During the long lane of the history yet to be written, America knows that this world of ours, ever growing smaller, must avoid becoming a community of dreadful fear and hate, and be, instead, a proud confederation of mutual trust and respect.

Such a confederation must be one of equals. The weakest must come to the conference table with the same confidence as do we, protected as we are by our moral, economic, and military strength. That table, though scarred by many past frustrations, cannot be abandoned for the certain agony of the battlefield.

Disarmament, with mutual honor and confidence, is a continuing imperative.  Together we must learn how to compose differences, not with arms, but with intellect and decent purpose. Because this need is so sharp and apparent, I confess that I lay down my official responsibilities in this field with a definite sense of disappointment. As one who has witnessed the horror and the lingering sadness of war--as one who knows that another war could utterly destroy this civilization which has been so slowly and painfully built over thousands of years--I wish I could say tonight that a lasting peace is in sight. …

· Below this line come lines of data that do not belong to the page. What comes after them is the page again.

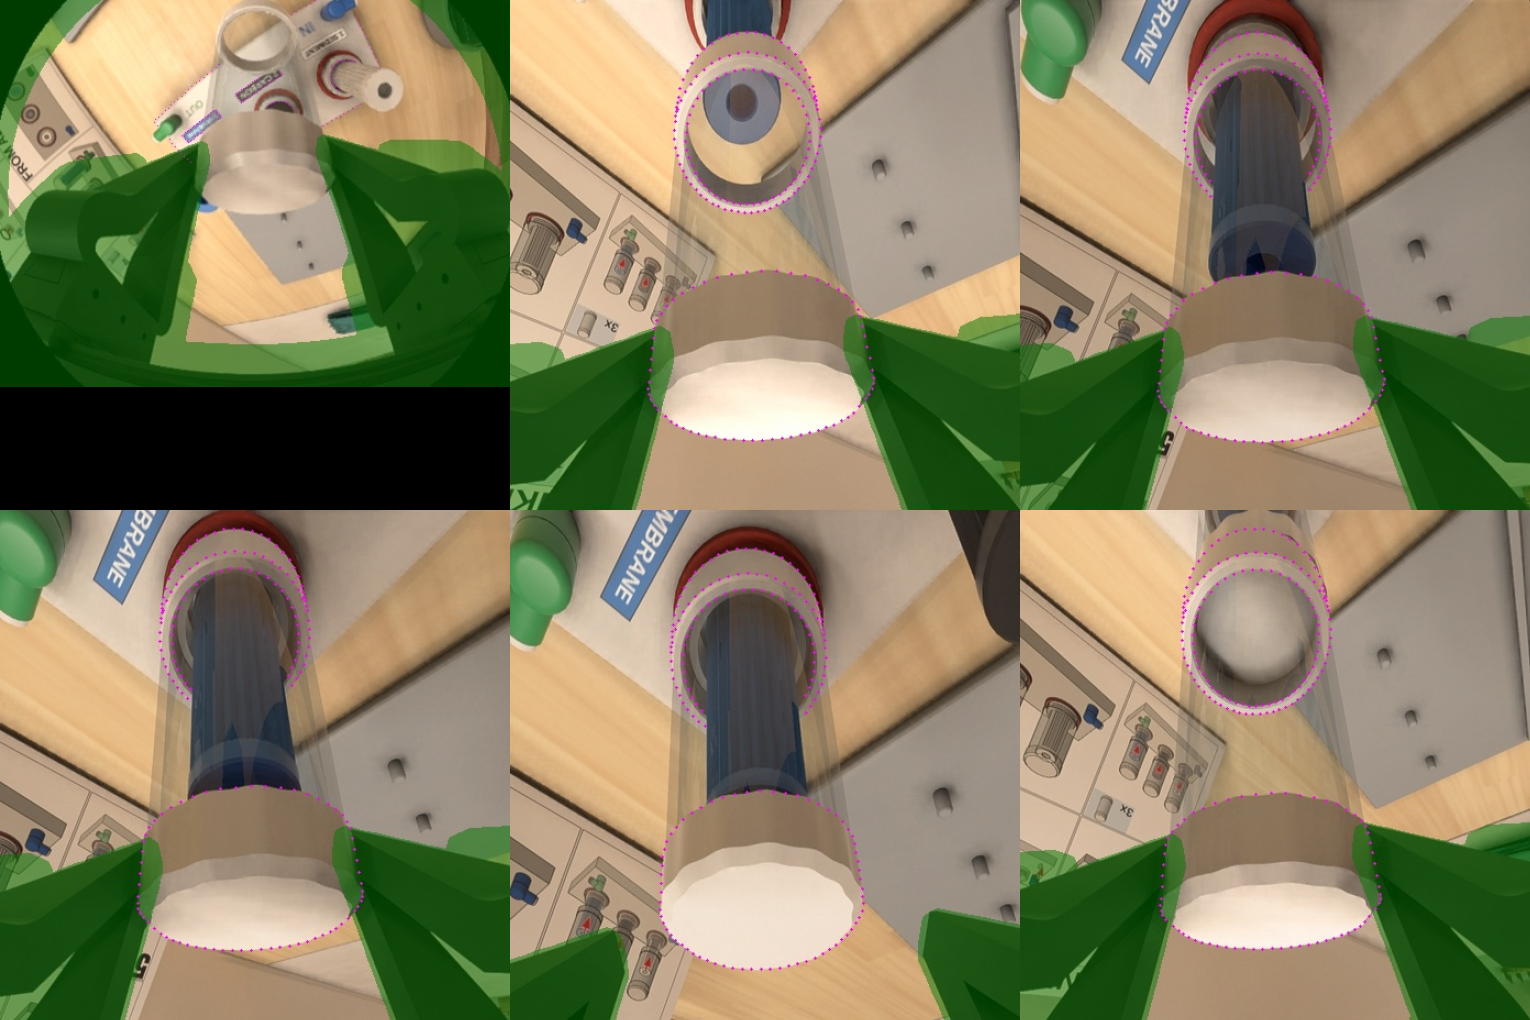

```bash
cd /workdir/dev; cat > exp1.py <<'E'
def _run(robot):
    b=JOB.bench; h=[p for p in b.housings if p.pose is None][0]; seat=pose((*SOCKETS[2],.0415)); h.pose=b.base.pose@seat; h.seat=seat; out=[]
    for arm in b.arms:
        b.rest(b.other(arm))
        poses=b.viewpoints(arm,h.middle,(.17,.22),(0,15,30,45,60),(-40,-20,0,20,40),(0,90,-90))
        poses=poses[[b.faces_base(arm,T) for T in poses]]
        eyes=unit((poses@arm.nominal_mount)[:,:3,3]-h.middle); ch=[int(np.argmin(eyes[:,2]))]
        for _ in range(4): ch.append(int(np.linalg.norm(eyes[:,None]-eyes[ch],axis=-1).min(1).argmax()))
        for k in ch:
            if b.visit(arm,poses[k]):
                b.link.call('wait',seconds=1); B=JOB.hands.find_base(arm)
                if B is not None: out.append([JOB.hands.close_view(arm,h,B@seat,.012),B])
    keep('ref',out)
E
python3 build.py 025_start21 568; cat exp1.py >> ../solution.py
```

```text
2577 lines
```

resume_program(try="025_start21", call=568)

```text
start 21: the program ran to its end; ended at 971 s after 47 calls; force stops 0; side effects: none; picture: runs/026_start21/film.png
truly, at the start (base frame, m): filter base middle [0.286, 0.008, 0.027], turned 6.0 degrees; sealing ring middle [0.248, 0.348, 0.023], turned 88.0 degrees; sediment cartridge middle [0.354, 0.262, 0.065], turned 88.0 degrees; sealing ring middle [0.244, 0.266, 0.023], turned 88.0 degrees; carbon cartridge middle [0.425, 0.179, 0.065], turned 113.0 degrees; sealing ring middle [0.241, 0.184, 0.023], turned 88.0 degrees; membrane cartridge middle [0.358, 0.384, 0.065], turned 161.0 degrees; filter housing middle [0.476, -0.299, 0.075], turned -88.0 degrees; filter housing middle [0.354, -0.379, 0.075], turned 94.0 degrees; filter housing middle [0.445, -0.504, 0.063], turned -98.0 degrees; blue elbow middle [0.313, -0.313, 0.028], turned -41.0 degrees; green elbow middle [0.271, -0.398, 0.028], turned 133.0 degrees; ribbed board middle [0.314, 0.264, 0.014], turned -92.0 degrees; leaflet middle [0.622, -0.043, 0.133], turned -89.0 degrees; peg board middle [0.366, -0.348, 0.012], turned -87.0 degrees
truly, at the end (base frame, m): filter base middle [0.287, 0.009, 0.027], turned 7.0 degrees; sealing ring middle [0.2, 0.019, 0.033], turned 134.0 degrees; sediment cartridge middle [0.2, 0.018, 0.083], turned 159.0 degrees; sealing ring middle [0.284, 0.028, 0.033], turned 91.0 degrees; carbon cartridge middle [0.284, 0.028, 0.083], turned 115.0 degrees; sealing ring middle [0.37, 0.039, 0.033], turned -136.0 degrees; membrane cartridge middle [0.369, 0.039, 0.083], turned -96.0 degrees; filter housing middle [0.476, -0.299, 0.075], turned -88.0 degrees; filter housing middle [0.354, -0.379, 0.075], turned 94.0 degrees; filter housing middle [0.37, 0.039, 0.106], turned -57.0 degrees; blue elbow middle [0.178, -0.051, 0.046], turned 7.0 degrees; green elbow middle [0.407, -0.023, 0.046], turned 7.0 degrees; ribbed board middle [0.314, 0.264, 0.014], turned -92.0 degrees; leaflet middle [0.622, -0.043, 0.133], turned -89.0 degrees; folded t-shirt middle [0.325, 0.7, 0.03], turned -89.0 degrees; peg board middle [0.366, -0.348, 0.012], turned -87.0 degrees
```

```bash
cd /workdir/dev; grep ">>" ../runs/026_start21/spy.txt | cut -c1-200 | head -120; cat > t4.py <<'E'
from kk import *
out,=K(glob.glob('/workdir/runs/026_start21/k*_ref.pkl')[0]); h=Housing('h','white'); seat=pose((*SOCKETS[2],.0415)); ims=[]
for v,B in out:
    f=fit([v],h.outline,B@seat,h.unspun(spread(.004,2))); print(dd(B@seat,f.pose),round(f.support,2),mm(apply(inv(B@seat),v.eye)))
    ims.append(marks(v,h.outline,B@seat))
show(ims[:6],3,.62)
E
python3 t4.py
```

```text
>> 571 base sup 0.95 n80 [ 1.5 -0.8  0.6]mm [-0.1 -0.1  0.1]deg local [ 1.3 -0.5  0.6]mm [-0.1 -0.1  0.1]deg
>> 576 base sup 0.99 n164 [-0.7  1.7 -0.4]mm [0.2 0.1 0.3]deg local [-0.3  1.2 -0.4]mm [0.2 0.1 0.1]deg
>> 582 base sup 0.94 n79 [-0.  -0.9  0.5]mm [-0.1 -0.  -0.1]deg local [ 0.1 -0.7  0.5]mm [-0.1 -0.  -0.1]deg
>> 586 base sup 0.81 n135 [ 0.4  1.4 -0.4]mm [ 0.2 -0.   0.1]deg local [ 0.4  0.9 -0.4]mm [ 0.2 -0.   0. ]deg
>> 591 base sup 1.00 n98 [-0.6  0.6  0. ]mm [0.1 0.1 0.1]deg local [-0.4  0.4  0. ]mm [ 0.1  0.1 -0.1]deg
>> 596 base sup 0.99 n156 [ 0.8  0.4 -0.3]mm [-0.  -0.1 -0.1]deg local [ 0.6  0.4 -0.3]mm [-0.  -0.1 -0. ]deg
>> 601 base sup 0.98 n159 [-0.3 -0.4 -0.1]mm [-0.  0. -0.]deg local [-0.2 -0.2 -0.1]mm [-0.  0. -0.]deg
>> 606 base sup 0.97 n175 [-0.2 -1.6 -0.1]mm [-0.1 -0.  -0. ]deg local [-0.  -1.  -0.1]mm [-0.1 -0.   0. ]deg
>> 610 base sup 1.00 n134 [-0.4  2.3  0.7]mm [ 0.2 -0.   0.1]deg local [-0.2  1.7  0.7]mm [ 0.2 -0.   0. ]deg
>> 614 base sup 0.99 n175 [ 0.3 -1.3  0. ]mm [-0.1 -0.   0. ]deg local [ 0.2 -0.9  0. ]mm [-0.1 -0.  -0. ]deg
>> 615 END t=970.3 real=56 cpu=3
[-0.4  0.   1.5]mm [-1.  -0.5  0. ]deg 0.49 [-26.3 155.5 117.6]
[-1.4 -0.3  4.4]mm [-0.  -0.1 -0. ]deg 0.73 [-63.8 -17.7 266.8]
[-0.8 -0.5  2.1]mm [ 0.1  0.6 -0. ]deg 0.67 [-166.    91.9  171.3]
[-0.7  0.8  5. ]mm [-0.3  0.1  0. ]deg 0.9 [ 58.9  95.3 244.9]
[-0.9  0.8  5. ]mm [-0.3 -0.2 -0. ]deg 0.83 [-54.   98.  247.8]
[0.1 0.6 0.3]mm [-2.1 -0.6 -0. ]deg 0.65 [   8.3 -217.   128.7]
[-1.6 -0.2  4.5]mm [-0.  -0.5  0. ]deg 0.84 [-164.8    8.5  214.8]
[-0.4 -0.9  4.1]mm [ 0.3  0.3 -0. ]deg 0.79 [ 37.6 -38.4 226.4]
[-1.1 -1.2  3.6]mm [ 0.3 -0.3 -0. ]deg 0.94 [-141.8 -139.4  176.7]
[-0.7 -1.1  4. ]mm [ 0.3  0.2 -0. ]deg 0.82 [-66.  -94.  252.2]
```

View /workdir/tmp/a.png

You and I, my fellow citizens, need to be strong in our faith, that all nations, under God, will reach the goal of peace, with justice. May we be ever unswerving in devotion to principle, confident but humble with power, diligent in pursuit of the Nation's great goals.

To all the peoples of the world, I once more give expression to America's prayerful and continuing aspiration:

We pray that peoples of all faiths, all races, all nations, may have their great human needs satisfied; that those now denied opportunity shall come to enjoy it to the full; that all who yearn for freedom may experience its spiritual blessings; that those who have freedom will understand also its heavy responsibilities; that all who are insensitive to the needs of others will learn charity; that the scourges of poverty, disease, and ignorance will be made to disappear from the earth, and that, in the goodness of time, all peoples will come to live together in a peace guaranteed by the binding force of mutual respect and love.”